The Galleries now features a core group of 15 artists, most of whom live California.

Youngman said the thing that she misses most about the old space was the large front window in the main building.

“We now have about one-fourth of the window space we used to have. I notice a difference in how much we can feature,” said Youngman.

However, she said, “The space is now smaller, more manageable, and I can control the inventory better.”

Traces of the newspaper business also still remain in the new galleries.

“We left the old wallpaper in the bathroom, which features newspapers dating back to the 1920s. We also left a big 1920s or 1930s map of the United States on the wall, although we put a really big painting over it,” said Youngman.

Building the business

Youngman started learning business in high school. Later, she worked as an executive secretary for the Hughes Aircraft Company, a major aerospace company founded by Howard Hughes in 1932.

She learned a great deal about art from her father, who was also a minister.

“I absorbed the way he painted. He had art books all around. He was a minister at the Assembly of God in Riverside, but we moved around a lot, from Yucaipa to Fillmore to Lake Elsinore,” said Youngman.

Youngman said the majority of buyers for artwork now live in California, “60 percent in state and 40 percent out of state, which is a reversal from prior years.”

Wineries typically do not buy traditional art.

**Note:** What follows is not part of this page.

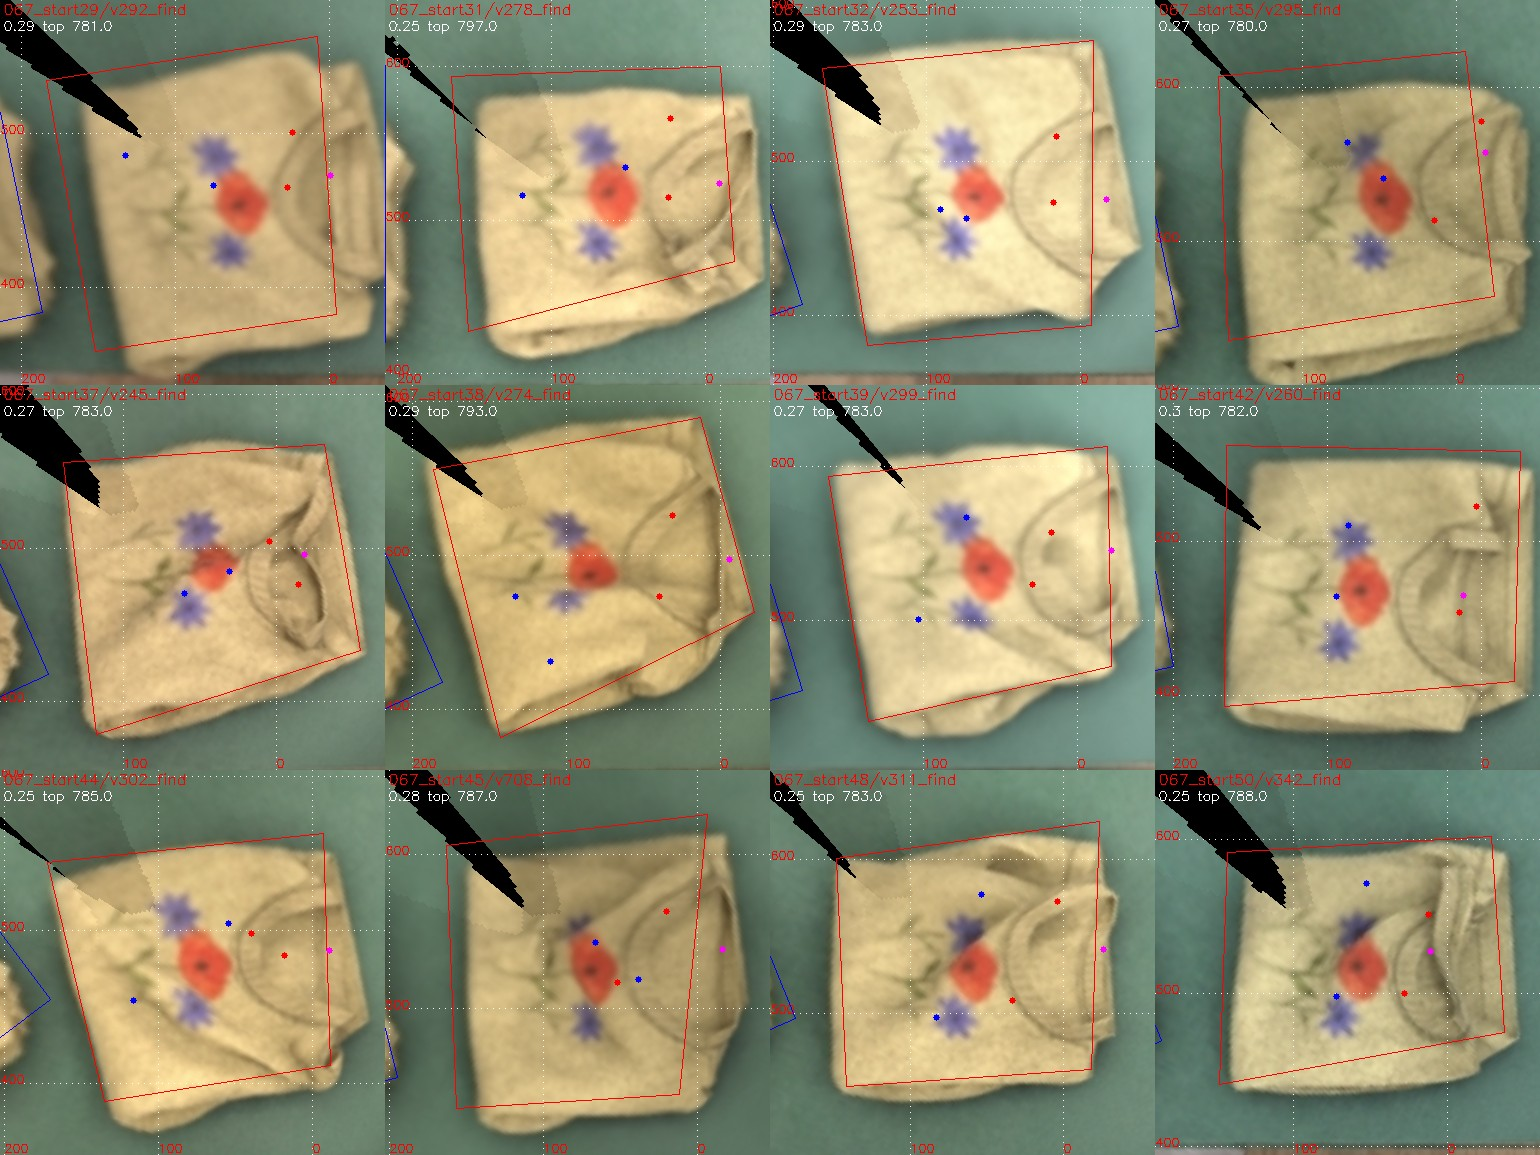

Youngman said instead, they opt for “photographs or something more modern.”

Prices at Youngman Galleries range from $500 for small tabletop sculptures to up to $8,000 for very large paintings, except for Ralph Love’s work, which is more expensive, fetching up to $24,000.

Choosing great work

Youngman, who has owned the galleries since she founded it in 1985, said one of her standout artists is her father, Ralph Love.

Love, who lived from 1907 to 1992, was a self-taught Western artist renowned for painting the Grand Canyon and Southwest desert scenes. His work hangs in the de Young Museum in San Francisco, the Northern Arizona Museum in Flagstaff, and many other galleries east to Oklahoma. Youngman said Love’s work “is in a different category” than that of her other artists, who are contemporary sculptors and painters.

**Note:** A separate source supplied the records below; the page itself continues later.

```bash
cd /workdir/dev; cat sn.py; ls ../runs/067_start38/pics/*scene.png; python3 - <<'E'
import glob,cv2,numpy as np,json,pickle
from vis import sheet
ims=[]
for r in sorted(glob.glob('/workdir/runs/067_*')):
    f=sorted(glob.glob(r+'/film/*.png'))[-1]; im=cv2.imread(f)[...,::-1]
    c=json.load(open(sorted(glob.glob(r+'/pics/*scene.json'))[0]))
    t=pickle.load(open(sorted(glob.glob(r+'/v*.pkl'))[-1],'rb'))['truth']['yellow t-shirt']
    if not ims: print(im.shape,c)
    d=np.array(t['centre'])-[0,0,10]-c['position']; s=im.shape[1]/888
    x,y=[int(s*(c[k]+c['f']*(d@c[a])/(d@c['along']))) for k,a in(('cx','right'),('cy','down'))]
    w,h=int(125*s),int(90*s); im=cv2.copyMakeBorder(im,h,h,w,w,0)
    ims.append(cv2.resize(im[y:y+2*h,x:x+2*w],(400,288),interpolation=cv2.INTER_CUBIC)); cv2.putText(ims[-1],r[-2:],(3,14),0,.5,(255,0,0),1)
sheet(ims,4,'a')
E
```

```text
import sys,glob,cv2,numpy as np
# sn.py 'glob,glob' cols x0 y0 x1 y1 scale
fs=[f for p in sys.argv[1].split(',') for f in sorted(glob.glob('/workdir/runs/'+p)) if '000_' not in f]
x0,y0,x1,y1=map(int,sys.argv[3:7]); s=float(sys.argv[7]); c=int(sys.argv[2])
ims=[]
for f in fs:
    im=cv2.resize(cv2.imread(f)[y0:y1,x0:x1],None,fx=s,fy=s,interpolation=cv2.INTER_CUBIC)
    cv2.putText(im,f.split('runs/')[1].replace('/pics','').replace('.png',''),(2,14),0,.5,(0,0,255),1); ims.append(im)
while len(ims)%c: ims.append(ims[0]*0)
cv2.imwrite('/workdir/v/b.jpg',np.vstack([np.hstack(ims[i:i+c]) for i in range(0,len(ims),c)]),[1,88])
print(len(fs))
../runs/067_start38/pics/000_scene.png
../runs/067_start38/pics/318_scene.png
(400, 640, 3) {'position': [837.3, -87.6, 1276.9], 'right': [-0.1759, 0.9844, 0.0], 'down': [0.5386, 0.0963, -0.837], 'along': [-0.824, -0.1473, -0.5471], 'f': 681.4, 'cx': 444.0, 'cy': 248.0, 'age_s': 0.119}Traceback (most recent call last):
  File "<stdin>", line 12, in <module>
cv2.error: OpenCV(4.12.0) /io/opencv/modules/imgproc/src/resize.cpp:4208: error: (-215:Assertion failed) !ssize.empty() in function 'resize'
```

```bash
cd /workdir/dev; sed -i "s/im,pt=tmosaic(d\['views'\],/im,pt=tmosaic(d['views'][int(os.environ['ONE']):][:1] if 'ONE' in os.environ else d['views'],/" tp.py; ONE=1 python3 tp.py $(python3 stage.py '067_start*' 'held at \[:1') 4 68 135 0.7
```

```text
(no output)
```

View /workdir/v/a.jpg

“Almost all of my other artists are within driving distance, from Truckee to the peninsula. The farthest is in Southern California. The closest is my husband, Paul Youngman, who lives here in Calistoga,” she said.

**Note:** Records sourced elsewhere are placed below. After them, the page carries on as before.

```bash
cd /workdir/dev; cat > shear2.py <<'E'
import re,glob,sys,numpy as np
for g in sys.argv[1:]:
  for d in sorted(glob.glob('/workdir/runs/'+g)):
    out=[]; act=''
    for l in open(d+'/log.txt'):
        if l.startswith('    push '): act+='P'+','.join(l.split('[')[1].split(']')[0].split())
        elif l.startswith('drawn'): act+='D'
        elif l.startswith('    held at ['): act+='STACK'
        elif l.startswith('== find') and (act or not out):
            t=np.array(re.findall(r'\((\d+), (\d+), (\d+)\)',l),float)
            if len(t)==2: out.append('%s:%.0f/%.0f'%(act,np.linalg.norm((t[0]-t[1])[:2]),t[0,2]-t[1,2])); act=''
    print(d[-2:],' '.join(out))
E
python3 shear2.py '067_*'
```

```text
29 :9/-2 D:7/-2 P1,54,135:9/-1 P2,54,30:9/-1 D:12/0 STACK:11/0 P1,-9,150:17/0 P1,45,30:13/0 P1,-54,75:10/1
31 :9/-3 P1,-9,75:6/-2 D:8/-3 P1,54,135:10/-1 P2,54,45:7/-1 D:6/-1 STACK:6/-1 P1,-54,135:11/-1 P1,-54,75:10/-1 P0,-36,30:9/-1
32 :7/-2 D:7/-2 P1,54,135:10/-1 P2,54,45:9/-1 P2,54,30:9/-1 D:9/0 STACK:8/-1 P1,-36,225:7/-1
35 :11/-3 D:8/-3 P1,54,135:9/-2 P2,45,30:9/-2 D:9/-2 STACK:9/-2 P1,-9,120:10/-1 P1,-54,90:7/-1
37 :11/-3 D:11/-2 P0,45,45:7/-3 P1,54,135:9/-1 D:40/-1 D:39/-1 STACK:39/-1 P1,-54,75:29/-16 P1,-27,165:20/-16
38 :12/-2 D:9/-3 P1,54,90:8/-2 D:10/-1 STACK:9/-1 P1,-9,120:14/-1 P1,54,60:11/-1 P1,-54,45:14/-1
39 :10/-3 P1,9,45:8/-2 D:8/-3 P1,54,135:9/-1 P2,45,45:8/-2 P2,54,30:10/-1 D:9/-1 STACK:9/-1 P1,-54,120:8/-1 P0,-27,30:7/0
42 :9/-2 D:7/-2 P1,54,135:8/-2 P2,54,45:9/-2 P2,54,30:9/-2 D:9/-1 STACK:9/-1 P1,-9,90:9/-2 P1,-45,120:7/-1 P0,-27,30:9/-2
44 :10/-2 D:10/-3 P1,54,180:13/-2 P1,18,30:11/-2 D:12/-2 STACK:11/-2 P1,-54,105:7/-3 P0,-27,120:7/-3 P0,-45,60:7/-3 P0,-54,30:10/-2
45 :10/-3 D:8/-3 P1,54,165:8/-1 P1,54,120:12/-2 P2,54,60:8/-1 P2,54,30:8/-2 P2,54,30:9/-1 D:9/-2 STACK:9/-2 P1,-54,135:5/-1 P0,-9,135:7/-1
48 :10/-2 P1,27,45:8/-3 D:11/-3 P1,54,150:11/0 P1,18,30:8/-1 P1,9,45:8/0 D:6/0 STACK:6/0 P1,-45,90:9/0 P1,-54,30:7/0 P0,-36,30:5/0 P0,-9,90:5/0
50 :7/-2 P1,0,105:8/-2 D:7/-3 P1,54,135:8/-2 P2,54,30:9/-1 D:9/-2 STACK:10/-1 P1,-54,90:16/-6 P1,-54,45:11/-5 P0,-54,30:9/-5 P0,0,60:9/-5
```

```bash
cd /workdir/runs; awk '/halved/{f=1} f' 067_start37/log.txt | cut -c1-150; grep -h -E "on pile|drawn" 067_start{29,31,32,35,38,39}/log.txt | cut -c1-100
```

Youngman also said the majority of the painters are landscape artists.

“One specializes in San Francisco cityscapes and another paints interiors of restaurants, including pictures of the Culinary Institute of America campus in St. Helena. Paul (Youngman) mostly paints landscapes of California wine country. His work has been in movies, including “Wine Country” (2018, starring Tina Fey) and “Bottle Shock” (2008, starring Chris Pine),” she said.

Youngman also features sculptures at her gallery include bronze butterflies and cats, humorous wood carvings from Texas, and wood and alabaster vessels with intricate patterns. She picks artists by attending art shows, including the Sonoma Plein Air Art Festival and the Carmel Art Festival.

“When I meet the artist, I talk to them and get a sense of whether they will work in my gallery. I also get between two to three resumes a month of people who want to be in the gallery,” she said.

Changing business strategies

Youngman said running a gallery can be unpredictable.

“You don’t have a regular salary and you never know what’s going to come in. If I don’t sell, there’s no money to run the gallery,” she said.

Yet she enjoys the social aspect of the business.

“I love meeting people and so many nice people who come in. Often I see collectors who visited the galleries 20 years ago,” said Youngman.

Youngman said she uses different strategies to market art than she did 20 years ago.

“We use our website and do a lot of marketing online. We still do some advertising in print magazines, but not as much anymore. I also run two to three ads a year in American Art Review (a prominent art magazine),” she said.

Despite all of the changes she has made in recent years, Youngman remains proud of showcasing fine art in Napa Valley.

“If something gives you joy, you do it,” Youngman said.

Cynthia Sweeney contributed to this story.